Our Students excelled themselves with the Wreath Laying as usual, a job that has been given to the Quiet Lion Tour. This was formerly done by members of the Thai Military and they would like to do it again. Thanks to our remarkable group of Cadets and Students who participated in The Quiet Lion Tour of 2017.

After the Ceremony was completed we adjourned to the Ban Rao Restaurant for a set menu lunch which is a really nice meal. Lunch completed it was time to start to relax as we had achieved what we had set out to do in telling the story of the Thailand- Burma Railway, the hardships and the atrocities and the mateship of fellow POWs.

The main object was to get the story of the selfless dedication of the Doctors and the medical staff, quite often with no training and just sheer determination to help the sick often ignoring the danger to their own health by just coming into contact with cholera and amoebic dysentery.

Next on the list was the swimming pool at Pung Waan Kanchanaburi Resort, a quiet dinner and retiring for the
evening after the shock of a 2:30am wake up.

Day Ten

Today we return to Bangkok via Sampran Riverside Resort and Cultural Show. A side trip to Damnoern Saduak Floating Market. We leave from the pier, visit the market and return back to the pier without leaving the long tailed boats. Most enjoyed this style of retail therapy coming back with their market goods.

Sampran Riverside, formerly known as The Rose Garden certainly did not disappoint with an enormous range of dishes to delight the palate, there was deserts just waiting to be tried and fresh fruit, surely a gourmand’s paradise. This was followed by the Cultural Show showing traditional Thai village lifestyle and dances. Next stage was the journey to the Royal Benja Hotel, approximately thirty to forty kilometres away. Nothing like a relaxing drive through peak hour Bangkok traffic, after several “are we there yets” we finally crossed the Suphan Taksin Bridge over the Chao Prayo River. With two kilometers to go, it still takes an hour or more to reach our goal.

Owing to our group breaking up the following day we hold our final day dinner to wrap the tour up and to thank all that travelled on the Quiet Lion Tour for 2017. A special note of thanks needs to go to Esperance Senior High School and their contingent of Students, Staff and Carers, to Melville Rotary Club and their sponsorship to Melville Senior High School, to Geraldton RSL and local sponsors for their contribution to send Students and Carers, the Three Springs District RSL and sponsors for the Students and Carers, the Peel Health Campus-Mandurah RSL-Holding family group for sponsoring cadets and the Lions Club of Wagin for their sponsorship. Every Student that attended the Quiet Lion Tour of 2017 had local sponsorships and we, the committee and members, thank everyone that helped make the QLT 2017 such a success.

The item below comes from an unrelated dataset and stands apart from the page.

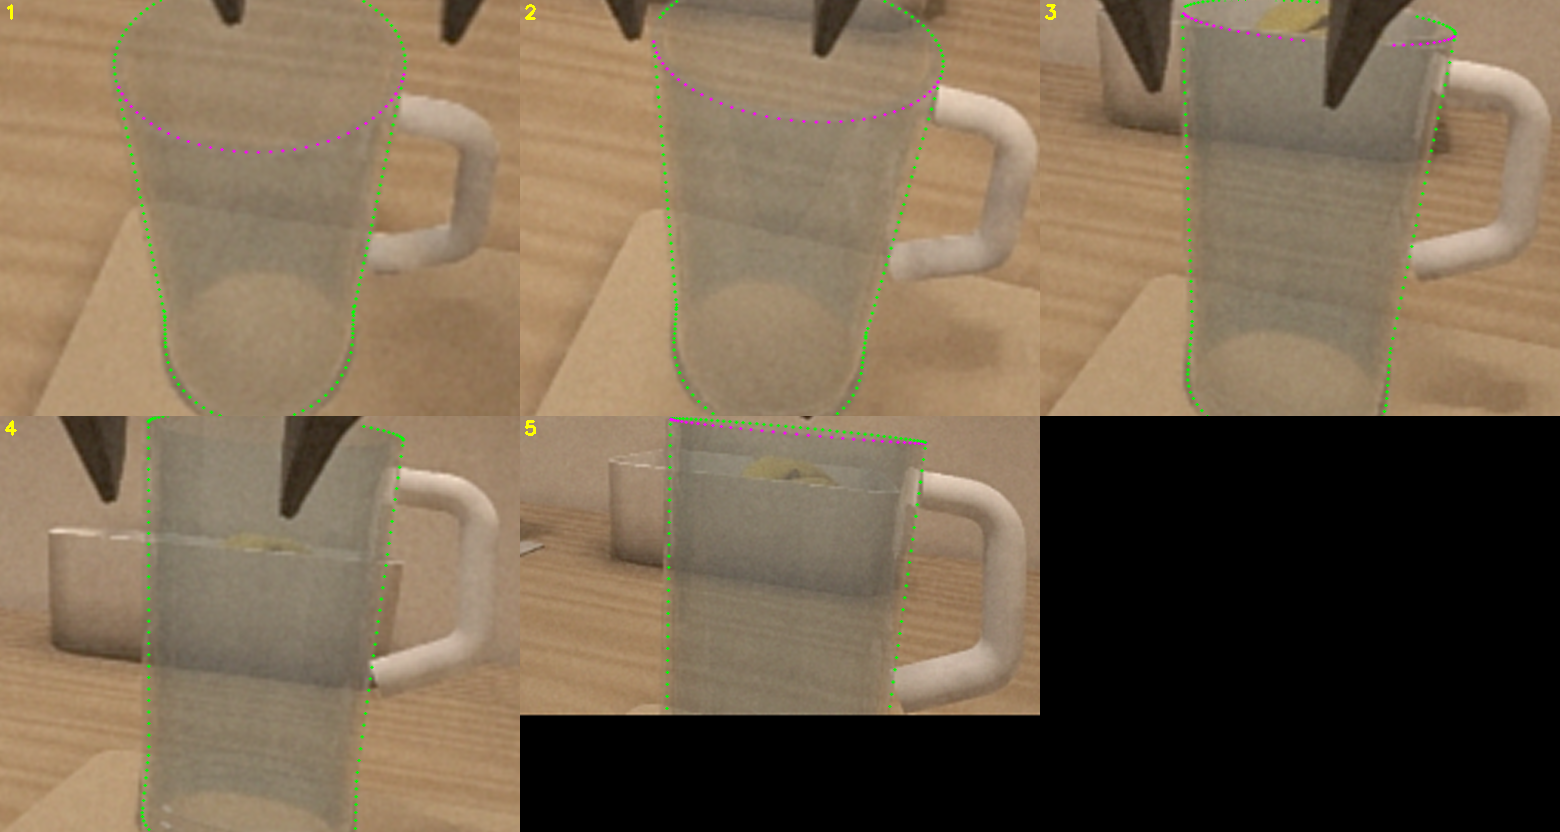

A very special thank you must go to the family of Mr Neil MacPherson OAM for the care and attention given to Neil and enabling him to be available to give the PoW Address at the Wreath Laying Ceremony and to be able to relate his time on the Railway as a PoW to the younger members of our group, and a big thanks to Neil for being with us once again.

Day Eleven

A free day for shopping and rounding up souvenirs and gifts to take to loved ones at home and to see some of the sights of Bangkok. The Students were looked after by their supervisors and had a successful day. Sydney travellers had to leave at 3:30pm for the airport and Melbourne and Brisbane travellers left at 8:00pm, which only left those going to Perth leaving at 4:30am the next morning.

Another successful tour completed and now we plan for 2018.